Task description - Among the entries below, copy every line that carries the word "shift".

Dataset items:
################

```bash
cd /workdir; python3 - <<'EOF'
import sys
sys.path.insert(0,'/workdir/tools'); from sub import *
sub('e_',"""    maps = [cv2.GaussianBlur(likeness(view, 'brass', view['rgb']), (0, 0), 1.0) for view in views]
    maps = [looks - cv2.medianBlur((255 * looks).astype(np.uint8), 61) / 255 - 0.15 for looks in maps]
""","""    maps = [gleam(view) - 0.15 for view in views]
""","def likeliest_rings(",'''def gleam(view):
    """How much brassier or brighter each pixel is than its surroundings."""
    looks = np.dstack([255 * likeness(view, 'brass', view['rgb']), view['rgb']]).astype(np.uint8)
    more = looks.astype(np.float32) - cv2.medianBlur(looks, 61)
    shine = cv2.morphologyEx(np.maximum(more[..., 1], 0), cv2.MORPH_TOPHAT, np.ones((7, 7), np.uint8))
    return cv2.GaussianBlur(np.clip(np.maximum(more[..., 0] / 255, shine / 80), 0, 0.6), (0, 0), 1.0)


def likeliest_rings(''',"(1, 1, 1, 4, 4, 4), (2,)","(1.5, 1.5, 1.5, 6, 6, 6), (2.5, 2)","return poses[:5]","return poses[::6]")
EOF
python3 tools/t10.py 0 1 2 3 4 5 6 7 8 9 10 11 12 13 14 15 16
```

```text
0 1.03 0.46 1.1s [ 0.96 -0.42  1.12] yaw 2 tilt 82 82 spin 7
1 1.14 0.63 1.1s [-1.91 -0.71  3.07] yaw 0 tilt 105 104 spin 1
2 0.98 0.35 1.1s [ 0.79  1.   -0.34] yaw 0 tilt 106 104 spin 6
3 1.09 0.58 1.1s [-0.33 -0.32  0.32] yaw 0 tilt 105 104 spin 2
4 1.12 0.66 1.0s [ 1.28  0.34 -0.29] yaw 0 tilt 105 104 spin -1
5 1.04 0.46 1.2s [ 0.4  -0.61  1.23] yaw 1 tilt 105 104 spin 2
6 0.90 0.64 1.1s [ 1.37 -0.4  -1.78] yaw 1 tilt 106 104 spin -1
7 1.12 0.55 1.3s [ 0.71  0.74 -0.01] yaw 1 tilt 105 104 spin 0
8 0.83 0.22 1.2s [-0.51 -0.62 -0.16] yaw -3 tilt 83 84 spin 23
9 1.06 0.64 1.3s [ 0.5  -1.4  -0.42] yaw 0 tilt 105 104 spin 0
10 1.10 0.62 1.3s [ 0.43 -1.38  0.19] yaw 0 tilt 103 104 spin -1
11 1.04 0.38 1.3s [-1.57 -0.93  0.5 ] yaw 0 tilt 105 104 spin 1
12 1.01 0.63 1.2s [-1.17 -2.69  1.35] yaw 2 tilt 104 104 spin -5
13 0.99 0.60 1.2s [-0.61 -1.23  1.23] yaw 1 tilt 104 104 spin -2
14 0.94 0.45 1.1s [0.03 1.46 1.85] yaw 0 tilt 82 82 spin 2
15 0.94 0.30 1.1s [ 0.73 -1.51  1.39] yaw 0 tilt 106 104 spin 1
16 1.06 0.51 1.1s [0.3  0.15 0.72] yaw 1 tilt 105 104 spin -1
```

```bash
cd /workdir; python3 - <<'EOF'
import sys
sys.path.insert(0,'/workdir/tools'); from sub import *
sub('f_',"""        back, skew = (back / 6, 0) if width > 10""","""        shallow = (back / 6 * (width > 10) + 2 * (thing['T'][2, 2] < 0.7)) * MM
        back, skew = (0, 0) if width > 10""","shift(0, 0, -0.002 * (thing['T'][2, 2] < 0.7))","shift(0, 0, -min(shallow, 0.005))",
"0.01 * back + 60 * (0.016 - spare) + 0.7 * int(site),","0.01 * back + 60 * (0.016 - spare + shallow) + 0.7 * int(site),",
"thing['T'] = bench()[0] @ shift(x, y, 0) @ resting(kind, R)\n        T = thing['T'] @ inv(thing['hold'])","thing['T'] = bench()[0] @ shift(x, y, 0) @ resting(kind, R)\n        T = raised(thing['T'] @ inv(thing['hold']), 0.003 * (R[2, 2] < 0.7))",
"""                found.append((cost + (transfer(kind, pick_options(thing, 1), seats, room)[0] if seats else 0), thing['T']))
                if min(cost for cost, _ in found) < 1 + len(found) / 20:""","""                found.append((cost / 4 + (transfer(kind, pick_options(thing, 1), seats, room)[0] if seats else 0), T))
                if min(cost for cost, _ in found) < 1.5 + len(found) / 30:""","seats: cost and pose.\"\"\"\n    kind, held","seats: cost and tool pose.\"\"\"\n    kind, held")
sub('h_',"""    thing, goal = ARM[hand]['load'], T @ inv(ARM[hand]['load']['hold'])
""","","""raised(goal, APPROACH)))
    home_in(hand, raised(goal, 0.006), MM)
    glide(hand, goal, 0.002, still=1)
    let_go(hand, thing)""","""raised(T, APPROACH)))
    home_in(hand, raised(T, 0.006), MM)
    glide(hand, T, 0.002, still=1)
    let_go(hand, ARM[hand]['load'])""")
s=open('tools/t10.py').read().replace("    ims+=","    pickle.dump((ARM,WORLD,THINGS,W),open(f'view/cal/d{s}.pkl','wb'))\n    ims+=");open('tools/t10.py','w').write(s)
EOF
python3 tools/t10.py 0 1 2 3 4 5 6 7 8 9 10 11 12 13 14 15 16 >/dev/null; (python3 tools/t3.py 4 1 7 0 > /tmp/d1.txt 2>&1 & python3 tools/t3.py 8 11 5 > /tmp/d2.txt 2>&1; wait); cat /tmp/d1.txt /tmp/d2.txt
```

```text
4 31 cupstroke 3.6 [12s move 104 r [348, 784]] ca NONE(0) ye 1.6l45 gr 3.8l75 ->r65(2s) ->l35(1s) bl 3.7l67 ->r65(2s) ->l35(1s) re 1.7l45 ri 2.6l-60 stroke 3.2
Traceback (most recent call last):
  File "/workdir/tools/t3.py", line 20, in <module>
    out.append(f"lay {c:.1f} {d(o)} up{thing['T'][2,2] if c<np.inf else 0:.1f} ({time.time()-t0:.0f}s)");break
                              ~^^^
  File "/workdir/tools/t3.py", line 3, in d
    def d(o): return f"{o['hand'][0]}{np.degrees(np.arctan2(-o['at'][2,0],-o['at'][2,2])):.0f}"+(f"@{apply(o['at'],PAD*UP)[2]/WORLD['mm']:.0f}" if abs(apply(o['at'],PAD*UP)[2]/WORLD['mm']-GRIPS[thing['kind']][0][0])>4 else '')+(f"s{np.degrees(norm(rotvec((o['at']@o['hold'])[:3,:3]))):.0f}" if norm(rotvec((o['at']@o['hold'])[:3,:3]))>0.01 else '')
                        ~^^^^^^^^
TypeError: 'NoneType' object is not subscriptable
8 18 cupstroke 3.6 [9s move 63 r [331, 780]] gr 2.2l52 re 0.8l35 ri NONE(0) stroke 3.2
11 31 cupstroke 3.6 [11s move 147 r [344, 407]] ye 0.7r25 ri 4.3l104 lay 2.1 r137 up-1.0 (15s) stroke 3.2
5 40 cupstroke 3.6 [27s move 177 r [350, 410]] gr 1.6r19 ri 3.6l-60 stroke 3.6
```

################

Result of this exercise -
        back, skew = (0, 0) if width > 10""","shift(0, 0, -0.002 * (thing['T'][2, 2] < 0.7))","shift(0, 0, -min(shallow, 0.005))",
"thing['T'] = bench()[0] @ shift(x, y, 0) @ resting(kind, R)\n        T = thing['T'] @ inv(thing['hold'])","thing['T'] = bench()[0] @ shift(x, y, 0) @ resting(kind, R)\n        T = raised(thing['T'] @ inv(thing['hold']), 0.003 * (R[2, 2] < 0.7))",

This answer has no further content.